その一つが「打敷(うちしき)」です。打敷はお仏壇を飾る荘厳具の一種で、内敷や打布、内布といった別名があります。また、お釈迦さまの高座に感謝と尊敬の念を込めて仏弟子たちが自分の衣服などを敷いたことが起原とされており、その後お仏壇に荘厳する仏具として用いられるようになり、仏具の中でも重要な役割をもちます。

「敷物」を「打つ」=「張る」ことから「打敷」と呼ばれています。選ぶ際は、名古屋寸法と京寸法によって大きさが違いますので注意が必要です。

こうした打敷にも季節や法要に応じて掛け替える「衣替え」の考え方があります。冬には重圧で落ち着いた色合いのものを、春から初夏にかけては明るく軽やかな印象のものへと変えることで、仏前の空間にも自然の移ろいが映し出されます。さらに、この打敷には宗派による違いがあります。

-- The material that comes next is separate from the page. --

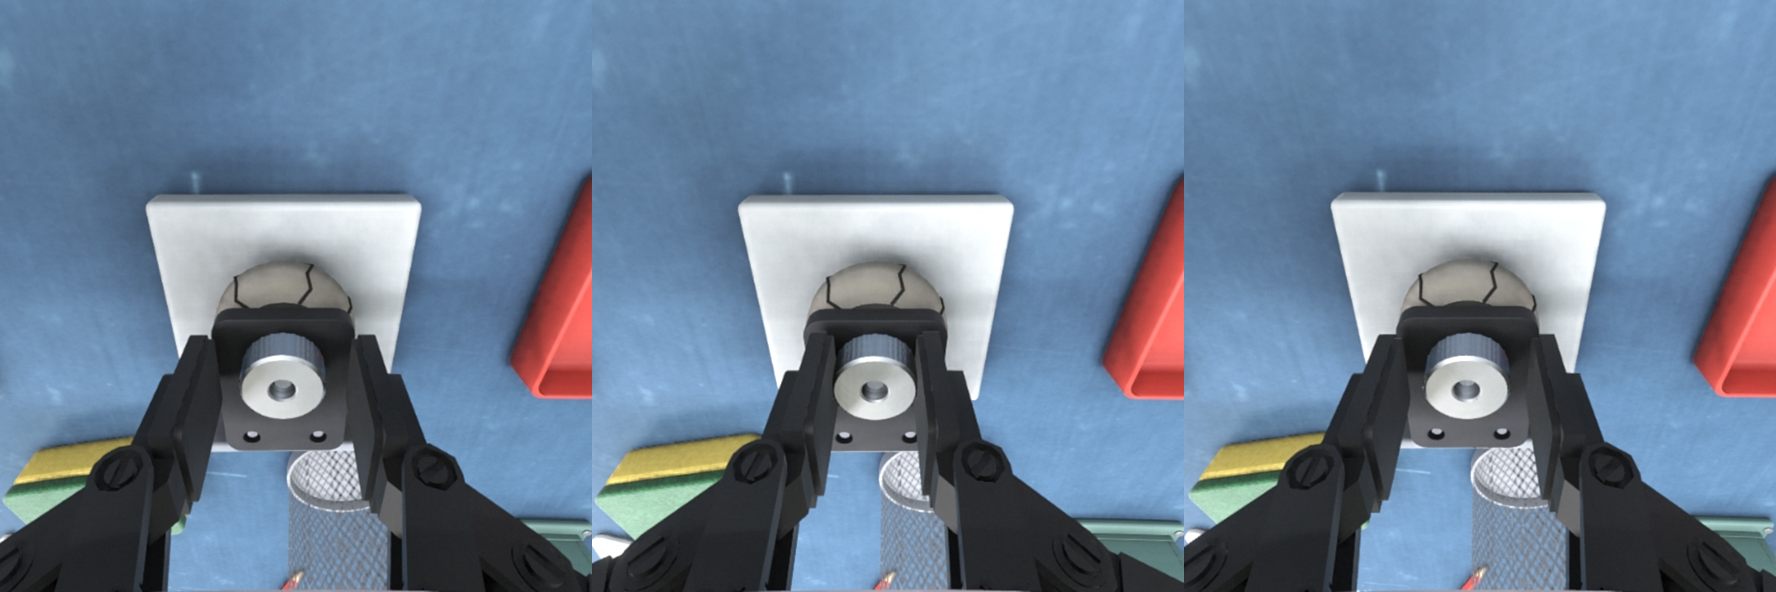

例えば、浄土真宗では特に重要視され、法要の際には必ず用いられます。色や紋にも一定の決まりがあり、白や金を基調としたものが多く用いられます。また、三角形の独特な形をしていることも特徴の―つです。一方で他の宗派では長方形の打敷が一般的であり、使用の頻度や扱い方もそれぞれ異なります。真言宗や天台宗では、密教的な荘厳の流れを汲み、より装飾性のたかい打敷が用いられます。

【夏用・冬用】
6月頃~9月彼岸入り以前まで使用します。正絹紗などで作られるとても涼やかな打敷です。冬用は、彼岸入り~5月頃まで使用。厚手で美しい刺繍が施されているものが多くあります。

【白三角打敷】
亡くなってから四十九日までは白地の打敷を使います。いつも使っている打敷を裏返してお使いの方もいらっしゃいますが、白い生地は痛みが早く、知らない内に茶色に変色していることがあるので、その場合は専用の白三角打敷を購入してください。
※宗派により異なる場合もございます

【浄土真宗本願寺派】
宗紋が入ったものや織物の打敷を主に使用します。浄土真宗本願寺派では前卓の大きさよりもやや大きいサイズが最適とされています。

【真宗大谷派】
宗紋が入ったものや刺繍が施された打敷を主に使用します。真宗大谷派も前卓の大きさよりもやや大きいサイズが最適とされます。

【その他の宗派】
四角形の角打敷を使用します。宗紋が入ったものや織物タイプなど様々な打敷があります。

年に二度の衣替えの折に打敷を新しくする、あるいは季節の節目に少し整えるだけでも、仏前の空気が大きく変わり、日々の暮らしをより豊かにしてくれるのではないでしょうか。